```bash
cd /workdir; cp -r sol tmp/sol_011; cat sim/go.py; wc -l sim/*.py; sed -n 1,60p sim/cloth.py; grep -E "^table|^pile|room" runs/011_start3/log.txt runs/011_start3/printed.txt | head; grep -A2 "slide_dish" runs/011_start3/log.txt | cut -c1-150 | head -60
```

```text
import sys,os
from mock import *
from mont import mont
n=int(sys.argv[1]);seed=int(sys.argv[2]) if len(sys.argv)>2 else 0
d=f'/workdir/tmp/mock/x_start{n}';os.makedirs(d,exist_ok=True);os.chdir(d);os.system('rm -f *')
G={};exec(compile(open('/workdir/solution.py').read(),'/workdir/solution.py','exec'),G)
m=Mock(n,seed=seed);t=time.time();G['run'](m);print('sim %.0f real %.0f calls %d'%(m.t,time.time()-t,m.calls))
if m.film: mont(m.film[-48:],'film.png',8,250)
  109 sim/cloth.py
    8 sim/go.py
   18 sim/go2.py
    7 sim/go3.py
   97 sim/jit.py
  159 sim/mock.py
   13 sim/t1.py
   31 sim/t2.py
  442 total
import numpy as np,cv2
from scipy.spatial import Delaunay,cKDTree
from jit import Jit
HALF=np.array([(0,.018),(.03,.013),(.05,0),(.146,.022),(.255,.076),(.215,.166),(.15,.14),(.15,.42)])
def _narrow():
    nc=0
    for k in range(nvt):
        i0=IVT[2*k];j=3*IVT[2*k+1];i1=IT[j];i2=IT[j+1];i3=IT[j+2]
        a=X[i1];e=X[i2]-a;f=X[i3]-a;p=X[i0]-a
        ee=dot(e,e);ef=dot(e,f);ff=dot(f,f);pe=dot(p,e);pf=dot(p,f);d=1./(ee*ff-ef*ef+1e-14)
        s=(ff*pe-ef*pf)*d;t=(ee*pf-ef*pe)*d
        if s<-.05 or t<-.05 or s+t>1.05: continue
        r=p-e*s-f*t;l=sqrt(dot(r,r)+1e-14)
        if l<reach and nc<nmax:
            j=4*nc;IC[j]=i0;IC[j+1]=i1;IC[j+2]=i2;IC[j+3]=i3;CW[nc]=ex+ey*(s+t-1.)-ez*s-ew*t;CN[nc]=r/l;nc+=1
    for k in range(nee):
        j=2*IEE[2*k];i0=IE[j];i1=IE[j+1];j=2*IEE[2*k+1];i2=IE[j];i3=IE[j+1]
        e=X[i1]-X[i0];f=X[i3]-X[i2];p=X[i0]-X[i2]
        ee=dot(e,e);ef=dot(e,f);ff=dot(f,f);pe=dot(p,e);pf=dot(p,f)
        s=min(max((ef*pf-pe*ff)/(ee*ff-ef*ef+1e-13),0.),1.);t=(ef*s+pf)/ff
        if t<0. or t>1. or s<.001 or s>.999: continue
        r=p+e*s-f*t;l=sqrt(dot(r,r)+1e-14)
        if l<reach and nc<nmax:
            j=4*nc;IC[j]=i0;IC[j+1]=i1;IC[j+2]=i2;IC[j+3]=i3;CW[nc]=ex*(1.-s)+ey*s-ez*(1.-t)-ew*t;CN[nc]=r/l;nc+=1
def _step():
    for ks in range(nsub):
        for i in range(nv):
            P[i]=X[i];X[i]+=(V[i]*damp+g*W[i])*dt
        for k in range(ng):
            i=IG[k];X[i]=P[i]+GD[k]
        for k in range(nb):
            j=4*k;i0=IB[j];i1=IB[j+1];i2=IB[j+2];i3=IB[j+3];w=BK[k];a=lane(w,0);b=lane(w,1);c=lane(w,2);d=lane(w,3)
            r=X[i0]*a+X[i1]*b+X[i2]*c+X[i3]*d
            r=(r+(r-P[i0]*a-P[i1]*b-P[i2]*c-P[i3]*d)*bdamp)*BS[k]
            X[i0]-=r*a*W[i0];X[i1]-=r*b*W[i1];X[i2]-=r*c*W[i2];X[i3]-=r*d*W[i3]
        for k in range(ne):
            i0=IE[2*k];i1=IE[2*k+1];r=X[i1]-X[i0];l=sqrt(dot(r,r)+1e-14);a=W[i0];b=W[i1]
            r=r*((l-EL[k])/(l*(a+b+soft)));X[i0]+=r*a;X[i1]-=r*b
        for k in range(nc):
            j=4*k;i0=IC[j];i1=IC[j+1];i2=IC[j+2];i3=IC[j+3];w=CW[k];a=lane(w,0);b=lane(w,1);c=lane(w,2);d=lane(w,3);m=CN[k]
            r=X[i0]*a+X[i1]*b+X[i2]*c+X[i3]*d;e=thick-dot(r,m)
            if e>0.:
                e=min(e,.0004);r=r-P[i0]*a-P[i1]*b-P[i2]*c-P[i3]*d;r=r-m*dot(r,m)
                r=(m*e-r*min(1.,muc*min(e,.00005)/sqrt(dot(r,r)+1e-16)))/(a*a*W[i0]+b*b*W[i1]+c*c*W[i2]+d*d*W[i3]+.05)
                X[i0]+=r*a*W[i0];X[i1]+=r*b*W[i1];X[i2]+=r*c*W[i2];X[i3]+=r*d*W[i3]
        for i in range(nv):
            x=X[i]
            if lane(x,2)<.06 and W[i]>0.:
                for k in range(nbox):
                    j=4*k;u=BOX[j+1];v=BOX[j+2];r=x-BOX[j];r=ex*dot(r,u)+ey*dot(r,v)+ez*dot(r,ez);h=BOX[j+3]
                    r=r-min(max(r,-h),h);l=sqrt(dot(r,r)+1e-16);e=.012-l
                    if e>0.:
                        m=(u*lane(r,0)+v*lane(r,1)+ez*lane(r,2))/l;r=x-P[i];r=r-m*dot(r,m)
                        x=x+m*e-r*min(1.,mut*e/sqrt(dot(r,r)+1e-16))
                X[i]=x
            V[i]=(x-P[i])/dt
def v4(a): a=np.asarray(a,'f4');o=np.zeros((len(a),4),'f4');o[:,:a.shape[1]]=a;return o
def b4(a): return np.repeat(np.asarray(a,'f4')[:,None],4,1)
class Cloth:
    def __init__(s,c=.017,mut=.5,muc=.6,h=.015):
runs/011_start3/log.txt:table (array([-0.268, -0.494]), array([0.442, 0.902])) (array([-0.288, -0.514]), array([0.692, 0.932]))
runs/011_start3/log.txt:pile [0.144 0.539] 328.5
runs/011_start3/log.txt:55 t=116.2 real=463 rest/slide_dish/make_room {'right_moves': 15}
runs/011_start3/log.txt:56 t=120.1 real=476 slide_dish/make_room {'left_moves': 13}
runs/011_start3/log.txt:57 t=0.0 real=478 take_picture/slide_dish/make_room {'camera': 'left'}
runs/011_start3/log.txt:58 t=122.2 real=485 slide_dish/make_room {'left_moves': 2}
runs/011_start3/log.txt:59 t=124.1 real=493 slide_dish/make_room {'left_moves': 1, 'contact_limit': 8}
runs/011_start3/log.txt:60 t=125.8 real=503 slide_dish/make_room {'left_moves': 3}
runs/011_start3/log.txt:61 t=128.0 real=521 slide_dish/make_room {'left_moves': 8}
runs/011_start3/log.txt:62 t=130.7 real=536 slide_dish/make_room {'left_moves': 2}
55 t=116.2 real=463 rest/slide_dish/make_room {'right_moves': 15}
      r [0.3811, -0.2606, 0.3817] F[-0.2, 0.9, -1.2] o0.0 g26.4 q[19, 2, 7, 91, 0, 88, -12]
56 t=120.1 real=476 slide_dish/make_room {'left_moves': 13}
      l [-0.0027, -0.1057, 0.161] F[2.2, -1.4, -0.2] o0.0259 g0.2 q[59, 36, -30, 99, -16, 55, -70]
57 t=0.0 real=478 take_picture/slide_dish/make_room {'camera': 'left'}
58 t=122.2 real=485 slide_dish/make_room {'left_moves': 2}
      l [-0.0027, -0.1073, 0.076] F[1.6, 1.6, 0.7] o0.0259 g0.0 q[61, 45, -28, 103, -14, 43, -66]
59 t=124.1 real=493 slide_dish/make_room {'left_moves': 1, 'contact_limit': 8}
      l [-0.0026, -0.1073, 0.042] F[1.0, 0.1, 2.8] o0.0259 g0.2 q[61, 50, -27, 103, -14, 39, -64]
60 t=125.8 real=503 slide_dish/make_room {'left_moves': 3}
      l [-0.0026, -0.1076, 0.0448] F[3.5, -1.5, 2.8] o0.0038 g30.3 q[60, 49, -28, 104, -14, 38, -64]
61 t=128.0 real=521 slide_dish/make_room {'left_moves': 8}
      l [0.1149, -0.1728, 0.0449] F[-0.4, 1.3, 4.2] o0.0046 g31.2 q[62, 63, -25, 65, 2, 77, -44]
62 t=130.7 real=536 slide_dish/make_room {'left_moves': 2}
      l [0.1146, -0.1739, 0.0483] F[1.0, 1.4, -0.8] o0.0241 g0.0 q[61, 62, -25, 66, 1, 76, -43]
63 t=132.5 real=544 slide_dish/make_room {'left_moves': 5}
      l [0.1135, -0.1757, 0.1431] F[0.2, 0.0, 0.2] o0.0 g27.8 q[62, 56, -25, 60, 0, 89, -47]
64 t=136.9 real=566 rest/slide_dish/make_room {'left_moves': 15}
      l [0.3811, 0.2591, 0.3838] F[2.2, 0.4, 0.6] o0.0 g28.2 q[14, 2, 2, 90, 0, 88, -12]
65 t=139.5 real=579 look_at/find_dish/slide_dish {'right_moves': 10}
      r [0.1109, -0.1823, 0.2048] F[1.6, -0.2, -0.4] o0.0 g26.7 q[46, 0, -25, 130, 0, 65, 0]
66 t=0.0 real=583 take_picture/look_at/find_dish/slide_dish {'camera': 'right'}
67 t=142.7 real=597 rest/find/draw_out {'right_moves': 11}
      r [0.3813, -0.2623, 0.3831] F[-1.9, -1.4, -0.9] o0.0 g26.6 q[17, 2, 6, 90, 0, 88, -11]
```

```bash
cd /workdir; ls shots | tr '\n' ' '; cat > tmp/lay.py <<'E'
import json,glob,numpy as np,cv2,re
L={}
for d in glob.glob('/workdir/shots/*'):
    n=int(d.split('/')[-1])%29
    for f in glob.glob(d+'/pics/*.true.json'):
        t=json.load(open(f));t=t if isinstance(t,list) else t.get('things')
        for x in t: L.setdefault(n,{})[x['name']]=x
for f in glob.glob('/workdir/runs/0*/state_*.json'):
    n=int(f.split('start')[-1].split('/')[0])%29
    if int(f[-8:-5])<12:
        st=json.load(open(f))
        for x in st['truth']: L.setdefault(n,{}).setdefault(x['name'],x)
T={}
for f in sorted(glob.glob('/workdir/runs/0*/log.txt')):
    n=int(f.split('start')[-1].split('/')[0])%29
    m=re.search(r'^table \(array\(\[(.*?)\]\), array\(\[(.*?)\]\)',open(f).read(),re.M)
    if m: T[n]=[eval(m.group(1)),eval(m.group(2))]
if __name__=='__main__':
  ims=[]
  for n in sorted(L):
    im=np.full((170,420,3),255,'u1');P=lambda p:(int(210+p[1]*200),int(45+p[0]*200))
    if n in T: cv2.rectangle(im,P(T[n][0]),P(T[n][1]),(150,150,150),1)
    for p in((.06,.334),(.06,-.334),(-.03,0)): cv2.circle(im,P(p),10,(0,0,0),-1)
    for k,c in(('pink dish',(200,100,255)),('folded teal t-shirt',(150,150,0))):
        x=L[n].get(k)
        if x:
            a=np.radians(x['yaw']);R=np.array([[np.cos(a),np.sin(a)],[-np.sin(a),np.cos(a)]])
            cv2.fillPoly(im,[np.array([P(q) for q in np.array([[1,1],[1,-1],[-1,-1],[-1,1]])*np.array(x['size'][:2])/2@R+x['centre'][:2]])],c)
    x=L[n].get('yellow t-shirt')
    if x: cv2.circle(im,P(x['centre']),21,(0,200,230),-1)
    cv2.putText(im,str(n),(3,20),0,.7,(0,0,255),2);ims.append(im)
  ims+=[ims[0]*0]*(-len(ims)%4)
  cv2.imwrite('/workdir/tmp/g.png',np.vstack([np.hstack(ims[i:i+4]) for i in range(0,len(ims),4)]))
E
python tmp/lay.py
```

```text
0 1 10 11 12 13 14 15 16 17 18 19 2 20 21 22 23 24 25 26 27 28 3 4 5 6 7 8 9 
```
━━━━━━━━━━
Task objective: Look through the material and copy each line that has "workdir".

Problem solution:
cd /workdir; cp -r sol tmp/sol_011; cat sim/go.py; wc -l sim/*.py; sed -n 1,60p sim/cloth.py; grep -E "^table|^pile|room" runs/011_start3/log.txt runs/011_start3/printed.txt | head; grep -A2 "slide_dish" runs/011_start3/log.txt | cut -c1-150 | head -60
d=f'/workdir/tmp/mock/x_start{n}';os.makedirs(d,exist_ok=True);os.chdir(d);os.system('rm -f *')
G={};exec(compile(open('/workdir/solution.py').read(),'/workdir/solution.py','exec'),G)
cd /workdir; ls shots | tr '\n' ' '; cat > tmp/lay.py <<'E'
for d in glob.glob('/workdir/shots/*'):
for f in glob.glob('/workdir/runs/0*/state_*.json'):
for f in sorted(glob.glob('/workdir/runs/0*/log.txt')):
  cv2.imwrite('/workdir/tmp/g.png',np.vstack([np.hstack(ims[i:i+4]) for i in range(0,len(ims),4)]))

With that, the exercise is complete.